Por un olor
Por Cristina Capracci
Solo tenía 7 meses y el mundo ya se le hacía pequeño.
Desde la silla en donde pasaba gran parte del día o desde la mullida mantita en donde su madre la dejaba a ratos para que tuviese al alcance sus juguetes observaba el movimiento de los demás miembros de la familia y envidiaba la forma tan aparentemente fácil en que se desplazaban de un lugar a otro. El como su madre se acercaba para hacerla una carantoña y al minuto siguiente ya estaba junto a la mesa recogiendo los restos del almuerzo, o como su padre iba de un lado a otro de la biblioteca reorganizando sus libros y de pronto desaparecía por la puerta camino del baño. Ansiaba hacer lo mismo y muchas veces, provocando con ello las risas de sus padres, ya había intentado salir del confortable cuadrado al que se ceñían sus días pero nunca había logrado otra cosa que no fuese terminar boca abajo incapaz de levantar el peso de su propio cuerpo. Había tanto que ver, tantas cosas que tocar, tantas puertas que abrir y cajones en los que investigar… parecía que aquel quiero y no puedo fuera a durar toda la vida.
Hasta la tarde en que, mientras andaba absorta metiendo y sacando anillas de colores de un palo, un olor completamente nuevo acarició su naricilla. ¿Qué era aquello?. Se quedó con la mano en alto sujetando la pieza azul ya olvidada, agudizando su olfato al máximo para no desperdiciar ni una brizna del aroma, cerrando instintivamente los ojos y dejándose invadir lentamente por aquel instante mágico. El poder que encerraba aquello era tal que el resto de sus sentidos se retiraron para dejar el campo libre a todo el cúmulo de sensaciones que traía consigo. Pero entonces ¿qué significaba esa pena que se le estaba instalando en la boca del estómago? ¿Por qué de pronto la había invadido la nostalgia por algo que sus escasos meses de vida le impedían haber sentido? ¿Qué escondidos recuerdos de vidas que no recordaba haber vivido afloraban de la mano de aquella mezcla olfativa plena de manzana y canela? ¿Qué estaba haciendo su madre en la cocina que ejercía tan demoledora influencia sobre ella?
Tenía que averiguarlo y tenía que ser por sus propios medios, aquella llamada desde lo más profundo de su ser no podía ser ignorada, así que intentó de nuevo la maniobra tantas veces iniciada y tantas fracasada de apoyarse en manos y rodillas para lograr desplazarse, solo que esta vez con la absoluta determinación de lograrlo. Un primer intento, un segundo, un tercero y no hay desánimo que le gane la batalla. Al cuarto amaga un remedo de coordinación entre sus piernas y sus brazos y, por fin, al quinto su primer gateo comienza vacilante. ¡Ya está en camino! ha dado sus primeros pasos más allá de las fronteras impuestas y su meta hoy está en esa cocina de la que surge el poder que da fuerzas a su cuerpecito. Llega, asoma la cabeza por la puerta y ve a la madre manipulando un bizcocho que acaba de sacar del horno. Llama su atención con una pequeña risa de triunfo que se transforma en carcajada al ver la cara que se le queda cuando la ve a su lado. La levanta, la llena de besos y la abraza emocionada.

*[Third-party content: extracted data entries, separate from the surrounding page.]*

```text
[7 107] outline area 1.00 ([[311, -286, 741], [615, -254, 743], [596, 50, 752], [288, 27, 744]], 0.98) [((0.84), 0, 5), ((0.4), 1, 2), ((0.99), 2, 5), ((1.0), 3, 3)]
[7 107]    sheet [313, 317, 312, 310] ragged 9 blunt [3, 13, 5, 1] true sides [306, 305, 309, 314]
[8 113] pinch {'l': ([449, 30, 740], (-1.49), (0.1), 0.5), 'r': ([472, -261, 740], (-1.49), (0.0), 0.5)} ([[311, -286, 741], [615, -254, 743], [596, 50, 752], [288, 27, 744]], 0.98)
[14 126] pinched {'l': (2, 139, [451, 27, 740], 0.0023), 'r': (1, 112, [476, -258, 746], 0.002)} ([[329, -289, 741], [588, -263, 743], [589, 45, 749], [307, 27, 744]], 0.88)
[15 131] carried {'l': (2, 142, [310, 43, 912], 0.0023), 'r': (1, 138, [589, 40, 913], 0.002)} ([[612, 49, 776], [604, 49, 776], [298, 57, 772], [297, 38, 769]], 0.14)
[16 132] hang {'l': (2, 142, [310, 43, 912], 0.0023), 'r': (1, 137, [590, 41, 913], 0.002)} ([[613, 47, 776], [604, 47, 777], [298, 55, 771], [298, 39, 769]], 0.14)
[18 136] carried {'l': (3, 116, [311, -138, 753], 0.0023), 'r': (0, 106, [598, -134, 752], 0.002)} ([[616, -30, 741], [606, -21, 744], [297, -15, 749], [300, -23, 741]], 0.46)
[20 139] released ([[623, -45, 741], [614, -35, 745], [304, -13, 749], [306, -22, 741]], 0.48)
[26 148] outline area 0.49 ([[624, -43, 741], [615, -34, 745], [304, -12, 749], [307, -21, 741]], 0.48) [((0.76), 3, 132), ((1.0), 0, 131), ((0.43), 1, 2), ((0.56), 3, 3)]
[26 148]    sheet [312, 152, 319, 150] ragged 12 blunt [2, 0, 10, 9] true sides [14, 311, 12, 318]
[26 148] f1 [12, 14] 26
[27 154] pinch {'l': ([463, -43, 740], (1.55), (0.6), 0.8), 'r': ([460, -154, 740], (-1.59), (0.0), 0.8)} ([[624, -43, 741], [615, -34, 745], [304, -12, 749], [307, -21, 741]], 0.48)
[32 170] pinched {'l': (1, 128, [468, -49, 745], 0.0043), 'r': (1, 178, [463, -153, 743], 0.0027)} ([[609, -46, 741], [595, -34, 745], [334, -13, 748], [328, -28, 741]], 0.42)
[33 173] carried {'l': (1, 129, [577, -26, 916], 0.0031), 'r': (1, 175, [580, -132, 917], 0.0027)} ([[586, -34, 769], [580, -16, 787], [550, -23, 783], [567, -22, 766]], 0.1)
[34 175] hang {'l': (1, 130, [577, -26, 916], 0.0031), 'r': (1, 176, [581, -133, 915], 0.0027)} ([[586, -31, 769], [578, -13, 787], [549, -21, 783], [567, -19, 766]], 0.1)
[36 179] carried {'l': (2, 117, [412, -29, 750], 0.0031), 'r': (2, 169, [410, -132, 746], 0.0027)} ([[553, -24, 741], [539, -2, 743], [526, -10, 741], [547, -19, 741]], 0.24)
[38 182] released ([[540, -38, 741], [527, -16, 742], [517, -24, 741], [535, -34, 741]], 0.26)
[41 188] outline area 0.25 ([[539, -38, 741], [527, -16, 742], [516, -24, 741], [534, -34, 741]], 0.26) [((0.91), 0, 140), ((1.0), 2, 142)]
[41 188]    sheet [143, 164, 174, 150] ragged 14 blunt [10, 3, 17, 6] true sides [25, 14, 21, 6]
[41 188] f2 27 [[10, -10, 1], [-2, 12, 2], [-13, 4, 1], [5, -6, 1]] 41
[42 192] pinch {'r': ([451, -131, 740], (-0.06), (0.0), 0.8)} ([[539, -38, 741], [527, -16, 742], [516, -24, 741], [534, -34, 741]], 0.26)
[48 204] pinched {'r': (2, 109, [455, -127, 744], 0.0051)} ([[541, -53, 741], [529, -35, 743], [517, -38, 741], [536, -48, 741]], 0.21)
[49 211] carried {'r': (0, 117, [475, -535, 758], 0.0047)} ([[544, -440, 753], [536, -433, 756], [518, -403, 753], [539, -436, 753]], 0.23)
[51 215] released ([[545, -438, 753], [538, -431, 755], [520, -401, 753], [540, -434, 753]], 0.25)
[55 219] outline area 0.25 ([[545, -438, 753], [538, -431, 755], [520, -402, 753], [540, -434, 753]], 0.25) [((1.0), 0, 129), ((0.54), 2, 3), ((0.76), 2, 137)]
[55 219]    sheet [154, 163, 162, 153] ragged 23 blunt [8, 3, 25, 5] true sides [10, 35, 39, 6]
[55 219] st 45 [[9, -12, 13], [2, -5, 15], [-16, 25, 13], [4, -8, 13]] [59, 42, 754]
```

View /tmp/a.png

“¡Has venido tú sola, qué grande es ya mi niña! Eso merece un premio”. Entonces coge un trocito de apfelstrudel y se lo da sonriendo.
¿Así que este era el origen del olor? No se atreve a tragarlo, lo pasea despacio por su pequeña boca mientras saborea lentamente cada miga y se deja saturar por la exquisita combinación de sabores, por la suavidad de la masa y el calor que desprende, mientras siente como en su interior van abriéndose puertas que le muestran imágenes de un pueblo desconocido, de un idioma extraño, de una arquitectura singular… y de una muchacha rubia de unos 15 años, en la que incomprensiblemente se reconoce, entrando en una pastelería atraída por aquel mismo olor para darse de bruces con los ojos de un hombre al que hace 80 años que no ve: Johann.
¡¡¡Johann!! Aquel nombre jamás antes escuchado, aquellas dos sílabas entrelazadas, aquellos sonidos surgidos de lo más recóndito de su corazón provocan un estallido en su interior, una ruptura en la frontera entre el cuerpo y el espíritu, una trasgresión total de todas las leyes conocidas, y el alma de la joven rubia surge de su confinamiento y libera su dolor empujada por sollozos incontenibles que escapan a través de los ojos de la niña hasta dejar su rostro cubierto con las lágrimas por el amor perdido.